Spotlight conversation: Taking TV Guide beyond TV
Q: And online?
A: All publishers are looking at online as a way to try to drive new subscriptions and new customers and new sampling. Our web site has grown almost 100% in traffic over the last couple of years. There's a great synergy of integrated content across the magazine and Web site. The site is very interactive, with a lot of polls as on the sexiest stars initiative. The ability to build community is one of the key areas for us, and I think lots of magazines, to really tap those passions that resonate with your constituency.
Q: What were some of your more unique campaigns?
A: During last fall's preview timeframe, we did a unique campaign with TV ads. Most media companies and most magazines don't do television advertising; you don't see many magazine brands advertising on television. We created 15 different customized spots that tied into specific shows and would only run during the air time of that show.
The awareness was phenomenal – we got tons and tons of unsolicited phone calls, and that was a really cool, quick and fun reminder that TV Guide brand can help get you through the week because they were timed to run near the end of an episode. At end of Lost you're tensed up and need to find out what happens, so we help you get through the week, going behind the scenes in the magazine. It really helped cement the position of the brand.

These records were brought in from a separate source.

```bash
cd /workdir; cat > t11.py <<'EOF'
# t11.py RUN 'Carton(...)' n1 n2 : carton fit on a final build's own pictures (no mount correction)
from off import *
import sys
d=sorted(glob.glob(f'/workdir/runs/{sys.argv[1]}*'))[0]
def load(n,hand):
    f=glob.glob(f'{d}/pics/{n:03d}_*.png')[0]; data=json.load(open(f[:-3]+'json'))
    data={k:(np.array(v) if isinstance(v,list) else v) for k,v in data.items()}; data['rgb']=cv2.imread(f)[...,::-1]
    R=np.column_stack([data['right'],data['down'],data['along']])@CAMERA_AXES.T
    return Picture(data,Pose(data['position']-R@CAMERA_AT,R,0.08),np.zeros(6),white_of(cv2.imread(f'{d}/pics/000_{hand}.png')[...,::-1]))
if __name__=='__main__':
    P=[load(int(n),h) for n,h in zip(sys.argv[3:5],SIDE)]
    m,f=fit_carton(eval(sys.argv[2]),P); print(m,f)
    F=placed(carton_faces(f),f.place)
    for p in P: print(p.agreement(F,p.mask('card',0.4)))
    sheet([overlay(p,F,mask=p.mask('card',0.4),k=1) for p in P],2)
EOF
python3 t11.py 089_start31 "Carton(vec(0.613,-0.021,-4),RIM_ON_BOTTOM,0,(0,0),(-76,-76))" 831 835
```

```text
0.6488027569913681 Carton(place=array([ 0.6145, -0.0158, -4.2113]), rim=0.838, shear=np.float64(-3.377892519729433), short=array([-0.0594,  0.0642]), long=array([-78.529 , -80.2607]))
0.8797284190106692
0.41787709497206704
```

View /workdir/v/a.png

Q: What are the challenges of marketing a weekly title?
A: The more topical you can be, the better your ability to connect with consumers. Our marketing absolutely tries to make it relevant and topical. We have a compressed window for how we want to use marketing. For direct mail, we schedule numerous printings —not 20 million at the beginning of the year. About 6 times a year we change the message and make it topical.
Q: Tell me about the decision to take 6 million out of your rate base in Fall 2005?
A: That had never been done, and people were shocked. I said the circulation and distribution models for magazines will have to change, and other publishers will have to look at what we did and change things. In 2006, almost nobody followed, then, sure enough, Time took 750,000 out of its rate base, Newsweek 500,000, and Readers Digest took 2 million out just last year.
Then Star became the first celebrity magazine to reduce, and then you see it across women's service, and the seminal moment just took place at the beginning of this year when the perennial rocket ships of In Touch and Life and Style took a fairly dramatic rate base cut.
You have to be willing to be a pioneer, which makes you a very easy target for all the cynics. At the end of day, if you really believe in it, tested it, researched it, be willing to make changes that need to be made, as long as they're for the right reasons.